Dos Romanos

Durante a campanha política que acaba de se desenrolar, no qual foram eleitos Prefeitos e Vereadores em todos os Municípios brasileiros, a imprensa nacional registrou fatos curiosos.

Assim, a partir de São Paulo e Rio de Janeiro – eleições, sem dúvida alguma, as mais importantes – até os Municípios mais interioranos do País, surgiram expedientes interessantíssimos para atrair e captar o voto do eleitorado.

Houve apresentações de Tiririca e inúmeros outros artistas, desfiles de escolas de samba, shows de conjuntos roqueiros, certames, exibições pirotécnicas, sorteios de bonecas, geladeiras, máquinas de passar roupa, bicicletas, distribuição de balas às crianças (e aos pais das crianças), etc.

Além disso, houve, também, farta distribuição de cestas básicas, galinhas, patos, perus, pintos, ovos, leite e outros gêneros alimentícios.

Tudo isso nos faz lembrar as belíssimas páginas de Oncken, quando em sua “História de Roma”, relata como transcorriam as eleições naquela época.

Diz o grande historiador alemão:

“Durante o largo período, relativamente tranqüilo que se iniciou com a conclusão da guerra de Antiocho III e que só, de longe em longe, se via interrompido por uma ou outra guerra de pouca importância, aparecem na história interna de Roma lutas de pequenas facções, mais predominante que as de grandes partidos, para conquista dos altos cargos do Estado. Foi notável a tendência para se captarem as simpatias dos eleitores a troco de todos os meios e processos.

As massas populares da cidade quiseram também ser diretamente requestadas e, como a mocidade da nobreza procurava captar simpatias para poder elevar-se na vida pública, adulava e agasalhava extraordinariamente o vulgo, introduzindo-se também pouco a pouco entre os edís e os pretores o costume de captar o favor das massas populares por meios materiais. Prodigalidades enormes nos jogos e espetáculos públicos e nas festas provincianas, uma verdadeira inundação de cereaes por preços tão baixos que eram quase irrisórios, chegando muitas vezes a serem distribuídos gratuitamente, foram então moeda corrente e deram azo à depravação do povo, sempre ávido de divertimentos. Os esforços repetidos dos melhores elementos dominantes da nobreza para se oporem ao ambitus, isto é, a este processo de provimento de cargos públicos, não obtiveram nenhum êxito.

Finalmente apareceu o pior de todos os inconvenientes, qual foi a tendência de se comprar o voto dos eleitores, abuso este bastante prejudicial, contra o qual, em 159, se opôs, embora sem resultado, um obstáculo.

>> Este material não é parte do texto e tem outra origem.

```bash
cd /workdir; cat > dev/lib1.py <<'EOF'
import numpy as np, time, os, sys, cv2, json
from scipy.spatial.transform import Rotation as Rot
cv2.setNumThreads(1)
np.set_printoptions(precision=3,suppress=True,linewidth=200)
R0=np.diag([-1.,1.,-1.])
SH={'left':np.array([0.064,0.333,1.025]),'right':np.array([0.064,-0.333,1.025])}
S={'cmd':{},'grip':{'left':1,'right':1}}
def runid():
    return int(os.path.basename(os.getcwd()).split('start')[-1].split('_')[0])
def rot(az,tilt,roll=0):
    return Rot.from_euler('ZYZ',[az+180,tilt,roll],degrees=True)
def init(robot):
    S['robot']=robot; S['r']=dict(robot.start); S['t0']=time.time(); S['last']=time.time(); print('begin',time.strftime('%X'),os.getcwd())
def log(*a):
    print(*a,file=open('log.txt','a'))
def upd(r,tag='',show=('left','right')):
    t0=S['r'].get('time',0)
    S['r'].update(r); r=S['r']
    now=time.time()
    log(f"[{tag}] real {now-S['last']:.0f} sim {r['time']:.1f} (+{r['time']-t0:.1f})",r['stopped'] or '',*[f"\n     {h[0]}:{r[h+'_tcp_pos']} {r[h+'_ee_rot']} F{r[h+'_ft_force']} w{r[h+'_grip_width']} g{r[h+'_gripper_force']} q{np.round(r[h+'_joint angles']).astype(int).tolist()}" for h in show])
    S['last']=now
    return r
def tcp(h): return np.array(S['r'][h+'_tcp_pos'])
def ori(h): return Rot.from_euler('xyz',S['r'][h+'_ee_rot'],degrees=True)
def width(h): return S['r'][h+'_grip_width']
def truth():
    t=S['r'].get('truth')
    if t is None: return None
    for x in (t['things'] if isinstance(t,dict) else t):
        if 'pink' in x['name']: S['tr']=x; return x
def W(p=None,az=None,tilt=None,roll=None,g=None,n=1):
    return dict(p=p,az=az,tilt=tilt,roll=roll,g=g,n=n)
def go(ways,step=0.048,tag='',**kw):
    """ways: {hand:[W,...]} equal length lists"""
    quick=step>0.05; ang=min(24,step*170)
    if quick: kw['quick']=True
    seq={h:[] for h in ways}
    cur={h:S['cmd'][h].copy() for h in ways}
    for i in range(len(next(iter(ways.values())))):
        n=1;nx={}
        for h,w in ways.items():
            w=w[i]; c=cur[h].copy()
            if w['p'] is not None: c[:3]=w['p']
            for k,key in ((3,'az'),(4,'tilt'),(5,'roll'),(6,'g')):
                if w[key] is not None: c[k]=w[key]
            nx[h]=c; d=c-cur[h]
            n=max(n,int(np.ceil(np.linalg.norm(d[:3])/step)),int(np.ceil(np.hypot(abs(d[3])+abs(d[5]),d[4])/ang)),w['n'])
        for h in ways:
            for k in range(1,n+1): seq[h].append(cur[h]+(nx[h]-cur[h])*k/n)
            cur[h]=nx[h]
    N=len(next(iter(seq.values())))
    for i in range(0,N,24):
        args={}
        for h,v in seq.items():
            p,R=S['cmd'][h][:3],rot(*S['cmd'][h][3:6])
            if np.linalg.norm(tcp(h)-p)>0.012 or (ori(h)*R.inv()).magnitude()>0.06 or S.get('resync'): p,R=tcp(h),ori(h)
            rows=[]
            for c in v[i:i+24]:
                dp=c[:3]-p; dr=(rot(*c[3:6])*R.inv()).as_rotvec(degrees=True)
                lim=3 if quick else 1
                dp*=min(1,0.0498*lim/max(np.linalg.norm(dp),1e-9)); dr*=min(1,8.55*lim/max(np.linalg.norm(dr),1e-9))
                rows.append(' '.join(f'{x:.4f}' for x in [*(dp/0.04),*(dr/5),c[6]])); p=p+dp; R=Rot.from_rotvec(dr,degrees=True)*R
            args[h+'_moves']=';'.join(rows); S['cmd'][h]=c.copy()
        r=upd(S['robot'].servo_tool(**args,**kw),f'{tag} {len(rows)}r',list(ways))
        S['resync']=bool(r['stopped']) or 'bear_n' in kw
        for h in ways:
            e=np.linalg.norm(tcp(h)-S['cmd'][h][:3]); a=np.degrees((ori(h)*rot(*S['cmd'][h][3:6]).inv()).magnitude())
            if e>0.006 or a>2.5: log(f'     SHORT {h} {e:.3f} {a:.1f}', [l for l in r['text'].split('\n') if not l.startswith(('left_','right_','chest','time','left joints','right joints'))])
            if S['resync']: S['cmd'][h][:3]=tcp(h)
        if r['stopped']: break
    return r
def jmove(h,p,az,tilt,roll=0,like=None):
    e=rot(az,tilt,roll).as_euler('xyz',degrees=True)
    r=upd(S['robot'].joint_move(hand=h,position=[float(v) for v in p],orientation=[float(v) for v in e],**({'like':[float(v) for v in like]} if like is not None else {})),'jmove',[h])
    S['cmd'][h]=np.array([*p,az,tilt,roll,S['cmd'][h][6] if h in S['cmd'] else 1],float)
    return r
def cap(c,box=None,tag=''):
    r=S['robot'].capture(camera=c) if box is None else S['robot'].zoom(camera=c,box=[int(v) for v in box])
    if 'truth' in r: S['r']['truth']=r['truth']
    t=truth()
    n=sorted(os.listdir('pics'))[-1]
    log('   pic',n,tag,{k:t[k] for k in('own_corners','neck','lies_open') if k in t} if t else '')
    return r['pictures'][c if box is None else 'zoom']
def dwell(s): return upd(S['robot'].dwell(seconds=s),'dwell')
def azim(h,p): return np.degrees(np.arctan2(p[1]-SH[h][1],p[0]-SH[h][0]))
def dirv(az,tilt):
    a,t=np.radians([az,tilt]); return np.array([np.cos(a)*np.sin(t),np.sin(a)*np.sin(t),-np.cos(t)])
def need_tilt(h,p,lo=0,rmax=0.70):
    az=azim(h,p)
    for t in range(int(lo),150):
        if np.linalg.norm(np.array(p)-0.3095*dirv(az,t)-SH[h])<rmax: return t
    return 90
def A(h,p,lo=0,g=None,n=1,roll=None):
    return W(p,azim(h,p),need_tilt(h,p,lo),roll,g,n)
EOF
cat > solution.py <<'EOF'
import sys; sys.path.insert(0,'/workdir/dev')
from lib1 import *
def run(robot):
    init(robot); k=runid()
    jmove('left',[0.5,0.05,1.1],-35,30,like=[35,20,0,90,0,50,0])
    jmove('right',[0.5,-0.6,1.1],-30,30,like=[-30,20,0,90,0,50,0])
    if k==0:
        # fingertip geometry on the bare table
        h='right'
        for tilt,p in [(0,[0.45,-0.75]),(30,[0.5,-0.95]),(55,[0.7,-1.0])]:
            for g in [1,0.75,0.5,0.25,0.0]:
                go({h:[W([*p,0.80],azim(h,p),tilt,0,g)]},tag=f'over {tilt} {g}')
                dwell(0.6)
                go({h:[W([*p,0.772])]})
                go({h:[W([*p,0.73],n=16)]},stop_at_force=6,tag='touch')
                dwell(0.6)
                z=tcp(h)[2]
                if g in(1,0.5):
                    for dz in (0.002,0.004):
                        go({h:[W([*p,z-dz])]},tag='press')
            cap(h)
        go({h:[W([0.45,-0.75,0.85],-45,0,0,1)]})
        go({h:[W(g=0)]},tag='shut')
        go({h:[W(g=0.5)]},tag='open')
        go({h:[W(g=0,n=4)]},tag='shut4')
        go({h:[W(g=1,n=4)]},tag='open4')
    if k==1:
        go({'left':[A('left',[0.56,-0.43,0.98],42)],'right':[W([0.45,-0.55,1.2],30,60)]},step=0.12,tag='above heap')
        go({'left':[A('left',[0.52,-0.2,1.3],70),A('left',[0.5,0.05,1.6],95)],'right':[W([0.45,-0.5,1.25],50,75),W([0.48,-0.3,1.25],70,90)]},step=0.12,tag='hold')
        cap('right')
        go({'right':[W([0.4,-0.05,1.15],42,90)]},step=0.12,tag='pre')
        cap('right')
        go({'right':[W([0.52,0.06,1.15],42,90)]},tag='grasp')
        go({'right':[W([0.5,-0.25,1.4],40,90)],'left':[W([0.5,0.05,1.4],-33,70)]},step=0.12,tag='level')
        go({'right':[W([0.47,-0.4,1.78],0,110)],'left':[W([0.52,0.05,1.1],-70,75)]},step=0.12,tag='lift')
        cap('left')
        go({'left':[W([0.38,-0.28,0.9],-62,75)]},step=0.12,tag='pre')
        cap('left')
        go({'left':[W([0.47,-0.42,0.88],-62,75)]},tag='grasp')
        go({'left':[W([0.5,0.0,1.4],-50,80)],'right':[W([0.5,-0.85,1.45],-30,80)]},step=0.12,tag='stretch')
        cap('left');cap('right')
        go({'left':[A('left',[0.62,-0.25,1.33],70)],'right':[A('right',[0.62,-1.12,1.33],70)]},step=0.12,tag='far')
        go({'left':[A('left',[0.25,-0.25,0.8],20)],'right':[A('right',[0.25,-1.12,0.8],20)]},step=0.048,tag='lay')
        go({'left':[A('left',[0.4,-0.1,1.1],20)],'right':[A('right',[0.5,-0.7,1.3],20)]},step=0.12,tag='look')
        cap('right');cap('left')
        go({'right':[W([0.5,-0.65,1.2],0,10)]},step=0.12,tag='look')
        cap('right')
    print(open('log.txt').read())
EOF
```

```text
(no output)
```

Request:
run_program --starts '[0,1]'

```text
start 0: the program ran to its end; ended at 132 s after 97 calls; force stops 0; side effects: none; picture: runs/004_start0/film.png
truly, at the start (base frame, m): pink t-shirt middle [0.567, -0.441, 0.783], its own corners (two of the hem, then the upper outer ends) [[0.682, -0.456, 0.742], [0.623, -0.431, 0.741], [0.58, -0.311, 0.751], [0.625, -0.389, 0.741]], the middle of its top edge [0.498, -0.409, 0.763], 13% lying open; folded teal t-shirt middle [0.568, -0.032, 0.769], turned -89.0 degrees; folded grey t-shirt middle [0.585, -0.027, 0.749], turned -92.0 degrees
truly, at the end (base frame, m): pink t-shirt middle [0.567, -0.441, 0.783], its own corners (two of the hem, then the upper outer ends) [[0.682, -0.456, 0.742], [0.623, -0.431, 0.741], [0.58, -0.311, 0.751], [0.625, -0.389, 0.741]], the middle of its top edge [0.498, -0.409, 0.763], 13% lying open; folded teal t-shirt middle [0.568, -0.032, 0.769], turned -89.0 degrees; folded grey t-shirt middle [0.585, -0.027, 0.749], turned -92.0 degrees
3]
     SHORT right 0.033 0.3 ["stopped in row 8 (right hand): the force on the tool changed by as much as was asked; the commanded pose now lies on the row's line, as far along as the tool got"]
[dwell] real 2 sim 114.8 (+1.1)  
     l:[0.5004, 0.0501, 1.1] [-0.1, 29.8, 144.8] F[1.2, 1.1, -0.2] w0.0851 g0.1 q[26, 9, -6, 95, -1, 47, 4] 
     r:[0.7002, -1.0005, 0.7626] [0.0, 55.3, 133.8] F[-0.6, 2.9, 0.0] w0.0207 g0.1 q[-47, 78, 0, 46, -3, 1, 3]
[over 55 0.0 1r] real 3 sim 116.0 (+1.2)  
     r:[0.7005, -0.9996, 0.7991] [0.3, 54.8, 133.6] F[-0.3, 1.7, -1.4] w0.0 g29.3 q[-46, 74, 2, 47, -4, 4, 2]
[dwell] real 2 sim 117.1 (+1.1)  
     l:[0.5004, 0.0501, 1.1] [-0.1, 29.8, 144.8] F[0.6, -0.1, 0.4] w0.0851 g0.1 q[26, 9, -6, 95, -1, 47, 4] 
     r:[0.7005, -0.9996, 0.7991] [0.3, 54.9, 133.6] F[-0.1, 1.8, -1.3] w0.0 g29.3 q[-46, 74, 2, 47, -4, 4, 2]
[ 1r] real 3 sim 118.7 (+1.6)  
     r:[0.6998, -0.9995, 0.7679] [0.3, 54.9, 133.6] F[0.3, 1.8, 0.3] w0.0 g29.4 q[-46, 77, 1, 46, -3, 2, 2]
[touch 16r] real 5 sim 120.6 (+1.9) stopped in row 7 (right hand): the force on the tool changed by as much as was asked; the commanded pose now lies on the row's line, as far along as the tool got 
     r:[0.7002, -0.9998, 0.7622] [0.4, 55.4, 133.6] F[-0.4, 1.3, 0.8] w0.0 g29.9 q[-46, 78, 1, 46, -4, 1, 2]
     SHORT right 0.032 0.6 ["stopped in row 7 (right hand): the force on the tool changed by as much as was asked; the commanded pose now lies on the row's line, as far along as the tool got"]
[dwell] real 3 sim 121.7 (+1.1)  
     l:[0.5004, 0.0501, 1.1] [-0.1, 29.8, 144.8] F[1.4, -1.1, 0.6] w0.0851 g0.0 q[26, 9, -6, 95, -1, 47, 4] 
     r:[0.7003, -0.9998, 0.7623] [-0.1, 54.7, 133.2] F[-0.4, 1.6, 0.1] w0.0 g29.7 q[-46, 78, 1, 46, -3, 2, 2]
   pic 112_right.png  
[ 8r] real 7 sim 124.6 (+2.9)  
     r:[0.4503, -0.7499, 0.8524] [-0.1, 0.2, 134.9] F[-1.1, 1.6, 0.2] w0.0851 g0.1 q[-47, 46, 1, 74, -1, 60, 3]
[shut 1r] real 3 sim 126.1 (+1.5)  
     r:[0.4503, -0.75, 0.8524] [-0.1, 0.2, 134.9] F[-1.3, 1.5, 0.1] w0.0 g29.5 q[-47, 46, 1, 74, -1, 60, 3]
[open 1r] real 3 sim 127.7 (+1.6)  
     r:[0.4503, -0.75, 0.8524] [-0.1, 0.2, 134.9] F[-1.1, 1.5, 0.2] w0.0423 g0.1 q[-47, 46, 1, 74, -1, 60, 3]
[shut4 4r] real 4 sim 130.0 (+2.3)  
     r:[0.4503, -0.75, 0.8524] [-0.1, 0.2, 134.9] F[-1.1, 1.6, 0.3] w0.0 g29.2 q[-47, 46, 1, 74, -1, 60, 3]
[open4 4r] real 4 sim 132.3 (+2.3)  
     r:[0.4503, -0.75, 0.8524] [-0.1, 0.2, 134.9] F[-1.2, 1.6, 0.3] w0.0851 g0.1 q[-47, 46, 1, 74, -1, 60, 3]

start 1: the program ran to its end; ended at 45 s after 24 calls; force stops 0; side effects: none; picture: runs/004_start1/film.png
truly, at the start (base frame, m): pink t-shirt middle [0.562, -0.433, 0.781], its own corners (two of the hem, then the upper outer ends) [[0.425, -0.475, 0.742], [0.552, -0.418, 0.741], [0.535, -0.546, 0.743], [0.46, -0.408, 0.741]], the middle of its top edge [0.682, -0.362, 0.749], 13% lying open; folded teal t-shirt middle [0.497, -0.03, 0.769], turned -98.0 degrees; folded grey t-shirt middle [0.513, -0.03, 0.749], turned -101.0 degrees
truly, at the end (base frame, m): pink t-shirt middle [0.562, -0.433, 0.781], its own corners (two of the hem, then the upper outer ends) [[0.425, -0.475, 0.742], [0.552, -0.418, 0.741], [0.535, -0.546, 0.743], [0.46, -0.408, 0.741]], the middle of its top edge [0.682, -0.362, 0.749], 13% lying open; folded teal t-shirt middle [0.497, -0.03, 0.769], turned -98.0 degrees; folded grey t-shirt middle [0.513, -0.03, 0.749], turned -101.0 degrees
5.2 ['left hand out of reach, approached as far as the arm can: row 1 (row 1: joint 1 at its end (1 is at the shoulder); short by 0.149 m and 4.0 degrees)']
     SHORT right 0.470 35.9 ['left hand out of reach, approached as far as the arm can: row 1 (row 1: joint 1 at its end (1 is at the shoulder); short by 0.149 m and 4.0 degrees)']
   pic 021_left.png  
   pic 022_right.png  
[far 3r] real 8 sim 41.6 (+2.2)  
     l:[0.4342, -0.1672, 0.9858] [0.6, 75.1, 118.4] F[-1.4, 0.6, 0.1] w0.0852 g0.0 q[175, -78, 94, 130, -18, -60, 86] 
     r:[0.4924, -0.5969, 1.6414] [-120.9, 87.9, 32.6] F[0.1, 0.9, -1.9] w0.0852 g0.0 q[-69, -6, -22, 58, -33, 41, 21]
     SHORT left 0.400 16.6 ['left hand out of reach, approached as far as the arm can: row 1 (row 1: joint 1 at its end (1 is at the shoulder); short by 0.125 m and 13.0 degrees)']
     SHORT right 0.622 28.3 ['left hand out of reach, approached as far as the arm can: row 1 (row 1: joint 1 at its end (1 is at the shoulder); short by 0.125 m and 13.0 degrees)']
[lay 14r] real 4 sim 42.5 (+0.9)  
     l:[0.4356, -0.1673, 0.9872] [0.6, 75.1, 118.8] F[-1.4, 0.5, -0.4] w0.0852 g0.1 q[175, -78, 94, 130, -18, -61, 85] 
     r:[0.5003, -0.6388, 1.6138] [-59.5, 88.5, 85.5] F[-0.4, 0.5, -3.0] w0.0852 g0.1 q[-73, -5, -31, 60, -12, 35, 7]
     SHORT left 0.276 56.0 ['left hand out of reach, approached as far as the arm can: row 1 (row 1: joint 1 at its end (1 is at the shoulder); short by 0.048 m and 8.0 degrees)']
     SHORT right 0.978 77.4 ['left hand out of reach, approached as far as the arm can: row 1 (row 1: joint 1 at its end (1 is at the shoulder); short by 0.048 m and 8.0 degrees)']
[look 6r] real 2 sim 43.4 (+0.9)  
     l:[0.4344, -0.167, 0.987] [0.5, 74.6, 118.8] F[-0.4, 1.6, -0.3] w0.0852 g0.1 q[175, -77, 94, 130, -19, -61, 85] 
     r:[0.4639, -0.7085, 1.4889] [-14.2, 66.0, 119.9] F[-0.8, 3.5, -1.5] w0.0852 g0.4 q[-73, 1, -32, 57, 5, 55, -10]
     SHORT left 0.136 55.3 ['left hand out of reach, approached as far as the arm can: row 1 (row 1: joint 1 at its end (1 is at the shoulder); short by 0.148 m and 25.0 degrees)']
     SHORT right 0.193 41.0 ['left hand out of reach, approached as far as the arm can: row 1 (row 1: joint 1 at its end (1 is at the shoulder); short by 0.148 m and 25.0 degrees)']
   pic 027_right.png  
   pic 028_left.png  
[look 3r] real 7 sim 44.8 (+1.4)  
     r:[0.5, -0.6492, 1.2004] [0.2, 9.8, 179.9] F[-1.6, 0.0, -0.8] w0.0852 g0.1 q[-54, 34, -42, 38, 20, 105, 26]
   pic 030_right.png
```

Depois da guerra de Annibal lançara-se ao esquecimento a ditadura, acostumando-se o povo a considerar a nova situação, mais em harmonia com as suas conveniências do que com o cumprimento dum dever formal. Também decaiu notavelmente a disciplina política do povo e não deixou de ser perniciosa a tendência de alguns mancebos romanos, pertencentes à nobreza, que, imitando o costume introduzido em Athenas, no período que decorreu de Alcibiades a Demosthenes, conseguiram captar renome entre os plebeus, atacando e acusando os mais notáveis homens de estado. O próprio Catão foi vítima deste costume, vendo-se acusado por um implacável mancebo que pôs em prática a retórica e dialética dos gregos para se tornar notável, quando o velho censor e outros da sua escola apenas com as suas acusações tinham outrora querido concorrer para o bem estar da nacionalidade (vol. IV, pág. 128).

E Mommsen, por sua vez, comenta:

“Mas não era só a demagogia que servia para obter os votos da plebe, pondo de lado o patriotismo. Havia uma corrupção generalizada para atrair os seus favores: o antigo empenho dos magistrados, e particularmente dos edis, para manterem os cereais a preços baixos e superintenderem os jogos, começou a degenerar e produziu, no fim, a horrível prática para atrair votos: pão gratuito e divertimentos em abundância”.

Gaio Flaminio, o primeiro demagogo romano de profissão, notabilizou-se através dos sucessivos “jogos plebeus” e da “festa em honra da colheita”.

Usava-se a política chamada de “pão e circo” (panes et circens), fazendo com que Catão dissesse que ninguém devia se surpreender com essa maravilha, que “os cidadãos não acolhiam os bons conselhos, porque o ventre não tinha ouvidos” (História de Roma, vol. II, pág. 433).

Depois de uma volta de quase dois mil anos, qualquer semelhança com o que acontece hoje, entre nós, é, sem dúvida alguma, mera coincidência.